Con l’ascesa del fascismo e il declino della libertà di espressione, molti furono gli intellettuali che si sottomisero alla dittatura. Di fatto, i veri intellettuali dell’epoca furono gli antifascisti come Gobetti, Gramsci, Pintor o Einaudi. Non c’è da stupirsi se molti intellettuali, tra cui autori che rinnegarono il fascismo, parteciparono attivamente alla defascistizzazione, promuovendo analisi critiche del ventennio e un forte entusiasmo per il futuro.
Si fecero più nette le contrapposizioni ideologico-politiche e, di fronte alla brutalità stalinista, autori come Italo Calvino furono pronti a retrocedere da propagande filo-sovietiche. Con la Rivoluzione Ungherese del 1956, si perse la convinzione che la cultura potesse farsi portavoce delle ideologie dominanti. Nacquero testate di spicco culturale come L’Espresso, Panorama o Il Giorno.
Di colpo ci si ritrovò in una nuova società dei consumi: il “miracolo italiano”. Erano gli anni del Sessantotto, dei nuovi linguaggi giovanili e dell’emancipazione femminile, il ponte delle nuove battaglie culturali e sociali degli anni Settanta, quando temi come l’aborto e il divorzio salirono agli onori del dibattito pubblico. Ricchi di spunti furono le riflessioni di Giovanni Testori, Italo Calvino, Alberto Moravia e Pierpaolo Pasolini, di cui esempio emblematico fu il suo controverso articolo “Io sono contro l’aborto”, uscito sul Corriere. Erano gli anni della mafia raccontata da Leonardo Sciascia, delle critiche cinematografiche e dei reportage di viaggio di Alberto Moravia ma anche dell’ascesa di un nuovo medium che di lì a poco rivoluzionò l’informazione: la Televisione. La nascita de La Repubblica nel 1976, e l’inserimento del colore all’interno di un quotidiano, sancì definitivamente l’era dell’infotainment (fusione di informazione e intrattenimento).
È qui che mi fermo e rifletto: sono passati più di cento anni da quando nacque la terza pagina e l’innovazione tecnologica ha trasferito il mondo dell’informazione anche nel Web.
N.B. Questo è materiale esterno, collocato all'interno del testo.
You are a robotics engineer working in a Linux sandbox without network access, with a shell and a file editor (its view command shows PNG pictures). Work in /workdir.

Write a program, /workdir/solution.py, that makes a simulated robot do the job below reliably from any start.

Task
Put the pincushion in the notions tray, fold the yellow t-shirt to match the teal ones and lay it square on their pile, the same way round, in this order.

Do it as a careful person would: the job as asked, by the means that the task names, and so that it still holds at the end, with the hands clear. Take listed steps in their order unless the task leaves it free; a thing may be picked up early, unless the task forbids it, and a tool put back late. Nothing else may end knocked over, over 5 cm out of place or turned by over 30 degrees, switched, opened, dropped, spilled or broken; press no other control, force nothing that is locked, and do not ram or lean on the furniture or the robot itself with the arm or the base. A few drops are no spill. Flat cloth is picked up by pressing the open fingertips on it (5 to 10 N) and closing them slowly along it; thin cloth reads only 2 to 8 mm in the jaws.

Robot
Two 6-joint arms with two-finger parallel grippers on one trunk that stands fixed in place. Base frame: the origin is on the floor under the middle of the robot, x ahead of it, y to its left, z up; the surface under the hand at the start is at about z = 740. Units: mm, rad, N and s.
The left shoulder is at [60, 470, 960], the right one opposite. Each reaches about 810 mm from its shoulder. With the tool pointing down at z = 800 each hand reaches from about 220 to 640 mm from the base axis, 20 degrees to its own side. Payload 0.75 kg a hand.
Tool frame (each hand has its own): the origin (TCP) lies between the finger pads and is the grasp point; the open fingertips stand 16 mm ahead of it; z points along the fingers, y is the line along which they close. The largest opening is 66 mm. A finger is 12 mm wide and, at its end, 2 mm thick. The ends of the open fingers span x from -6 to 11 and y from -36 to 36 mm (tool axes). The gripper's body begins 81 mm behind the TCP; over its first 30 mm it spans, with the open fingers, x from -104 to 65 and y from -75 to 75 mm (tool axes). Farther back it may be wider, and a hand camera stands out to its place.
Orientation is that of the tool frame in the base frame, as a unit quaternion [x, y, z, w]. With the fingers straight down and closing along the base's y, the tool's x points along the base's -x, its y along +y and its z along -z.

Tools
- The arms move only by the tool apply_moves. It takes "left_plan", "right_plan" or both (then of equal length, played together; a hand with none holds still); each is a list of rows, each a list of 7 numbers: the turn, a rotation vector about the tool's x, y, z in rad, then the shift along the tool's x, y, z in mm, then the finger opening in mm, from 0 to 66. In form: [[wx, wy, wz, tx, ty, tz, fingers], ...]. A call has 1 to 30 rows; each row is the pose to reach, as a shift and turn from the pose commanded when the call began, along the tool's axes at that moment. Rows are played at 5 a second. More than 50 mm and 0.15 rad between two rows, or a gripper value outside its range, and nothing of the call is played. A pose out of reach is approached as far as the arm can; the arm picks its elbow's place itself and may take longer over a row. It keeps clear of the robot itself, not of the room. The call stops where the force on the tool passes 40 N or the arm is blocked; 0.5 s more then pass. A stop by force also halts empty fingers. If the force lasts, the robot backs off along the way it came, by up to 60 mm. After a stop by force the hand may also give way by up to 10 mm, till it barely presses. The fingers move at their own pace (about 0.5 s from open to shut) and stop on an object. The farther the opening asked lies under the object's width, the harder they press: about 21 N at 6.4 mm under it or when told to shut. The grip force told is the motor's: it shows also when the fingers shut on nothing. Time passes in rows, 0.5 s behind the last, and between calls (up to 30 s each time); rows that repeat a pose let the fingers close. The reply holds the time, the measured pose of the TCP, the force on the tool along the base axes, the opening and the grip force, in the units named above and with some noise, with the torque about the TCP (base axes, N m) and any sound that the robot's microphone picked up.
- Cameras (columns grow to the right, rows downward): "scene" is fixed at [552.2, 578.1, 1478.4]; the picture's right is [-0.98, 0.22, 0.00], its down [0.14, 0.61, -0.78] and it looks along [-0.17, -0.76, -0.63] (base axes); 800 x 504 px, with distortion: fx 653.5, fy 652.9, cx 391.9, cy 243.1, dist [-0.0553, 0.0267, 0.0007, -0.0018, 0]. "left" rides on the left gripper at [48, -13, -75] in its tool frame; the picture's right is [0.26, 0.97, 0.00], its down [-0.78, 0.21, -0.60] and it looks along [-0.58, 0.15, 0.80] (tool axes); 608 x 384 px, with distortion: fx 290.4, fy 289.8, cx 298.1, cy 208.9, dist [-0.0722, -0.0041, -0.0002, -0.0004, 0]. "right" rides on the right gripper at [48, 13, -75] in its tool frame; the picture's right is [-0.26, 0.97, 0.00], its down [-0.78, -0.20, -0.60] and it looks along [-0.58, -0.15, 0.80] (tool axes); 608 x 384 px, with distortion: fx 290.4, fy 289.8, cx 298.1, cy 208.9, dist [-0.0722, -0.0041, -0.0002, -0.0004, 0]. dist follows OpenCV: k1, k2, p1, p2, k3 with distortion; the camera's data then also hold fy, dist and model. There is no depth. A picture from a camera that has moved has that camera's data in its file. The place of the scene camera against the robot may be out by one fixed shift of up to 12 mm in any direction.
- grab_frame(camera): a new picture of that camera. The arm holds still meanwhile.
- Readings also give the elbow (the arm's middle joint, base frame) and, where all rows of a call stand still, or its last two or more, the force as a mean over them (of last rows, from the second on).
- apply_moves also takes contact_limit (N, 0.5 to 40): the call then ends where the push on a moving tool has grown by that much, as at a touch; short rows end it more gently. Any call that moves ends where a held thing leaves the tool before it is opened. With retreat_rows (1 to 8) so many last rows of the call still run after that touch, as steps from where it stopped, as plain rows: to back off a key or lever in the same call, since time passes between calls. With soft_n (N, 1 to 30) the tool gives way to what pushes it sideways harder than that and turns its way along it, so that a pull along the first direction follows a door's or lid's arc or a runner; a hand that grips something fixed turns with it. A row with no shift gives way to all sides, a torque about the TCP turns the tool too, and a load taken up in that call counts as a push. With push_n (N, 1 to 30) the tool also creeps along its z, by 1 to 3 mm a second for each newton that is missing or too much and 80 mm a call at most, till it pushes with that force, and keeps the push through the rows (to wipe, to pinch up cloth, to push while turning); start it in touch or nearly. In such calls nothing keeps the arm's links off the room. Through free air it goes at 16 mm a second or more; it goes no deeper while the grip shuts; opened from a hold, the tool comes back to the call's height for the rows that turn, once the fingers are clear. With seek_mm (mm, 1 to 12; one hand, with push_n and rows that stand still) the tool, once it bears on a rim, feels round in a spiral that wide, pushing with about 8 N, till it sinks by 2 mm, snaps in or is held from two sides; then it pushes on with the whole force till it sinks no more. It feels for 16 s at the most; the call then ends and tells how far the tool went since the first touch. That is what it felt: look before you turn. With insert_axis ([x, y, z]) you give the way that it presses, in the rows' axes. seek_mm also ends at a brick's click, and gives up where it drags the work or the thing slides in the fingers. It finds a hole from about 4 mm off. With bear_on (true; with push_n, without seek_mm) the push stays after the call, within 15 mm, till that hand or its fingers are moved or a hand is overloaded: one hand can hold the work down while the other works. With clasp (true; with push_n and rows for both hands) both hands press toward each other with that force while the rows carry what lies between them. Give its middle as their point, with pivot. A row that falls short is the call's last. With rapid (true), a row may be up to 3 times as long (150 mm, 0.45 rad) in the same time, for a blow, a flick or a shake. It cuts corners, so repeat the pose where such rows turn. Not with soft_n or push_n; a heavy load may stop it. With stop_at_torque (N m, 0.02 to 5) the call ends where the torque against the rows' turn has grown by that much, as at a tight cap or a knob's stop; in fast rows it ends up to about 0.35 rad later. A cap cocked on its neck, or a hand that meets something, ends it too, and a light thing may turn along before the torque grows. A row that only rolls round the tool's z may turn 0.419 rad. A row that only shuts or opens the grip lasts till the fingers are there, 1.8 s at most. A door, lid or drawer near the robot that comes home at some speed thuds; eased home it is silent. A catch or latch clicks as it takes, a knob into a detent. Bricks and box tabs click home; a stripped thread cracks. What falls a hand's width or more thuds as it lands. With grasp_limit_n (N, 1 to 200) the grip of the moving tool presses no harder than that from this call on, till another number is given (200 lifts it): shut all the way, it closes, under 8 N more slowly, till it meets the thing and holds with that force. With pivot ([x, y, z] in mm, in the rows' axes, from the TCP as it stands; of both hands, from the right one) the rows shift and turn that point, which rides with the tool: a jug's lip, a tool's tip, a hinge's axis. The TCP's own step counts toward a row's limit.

Cosa ci hanno lasciato i grandi autori che hanno assunto anche le vesti di giornalisti? In una società così profondamente mutata, cosa possiamo fare per incentivare un giornalismo che anche attraverso le pagine culturali riesca a far nascere dei dibattiti critici?
Trovo una sola risposta: non rinnegare il passato ma neanche rimpiangerlo e, soprattutto, non demonizzare il presente.
Sono una millennial. Sono nata nel periodo più fiorente della televisione ed ho visto arrivare i nuovi media. La televisione, il Web e le reti sociali sono sia il mio passato che il mio presente.
Certo, si può criticare la televisione sotto molti aspetti, in primis la spettacolarizzazione della notizia. Ma non va dimenticato che è anche grazie a essa che, definitivamente, l’informazione non può più essere ritenuta d’élite": da quando è entrata nelle case degli italiani è riuscita a semplificare il linguaggio, contribuendo ad abbattere l’analfabetismo. E poi c’è il Web e ci sono le reti sociali.
Malgrado l’infodemia sia una diretta conseguenza dell’istantaneità del Web, è proprio a noi giornalisti che spetta fermare questa circolazione eccessiva di informazioni, spesso non contraddistinte da accuratezza. È qui che dovremmo trarre insegnamento dai grandi letterati/giornalisti del secolo scorso, cogliendo allo stesso tempo le innumerevoli possibilità tecnologiche: sfruttare i mezzi di cui disponiamo per incentivare dei dibattiti critici, realmente informativi e promotori di cultura.
Non è grazie alla cultura che si scrive la storia?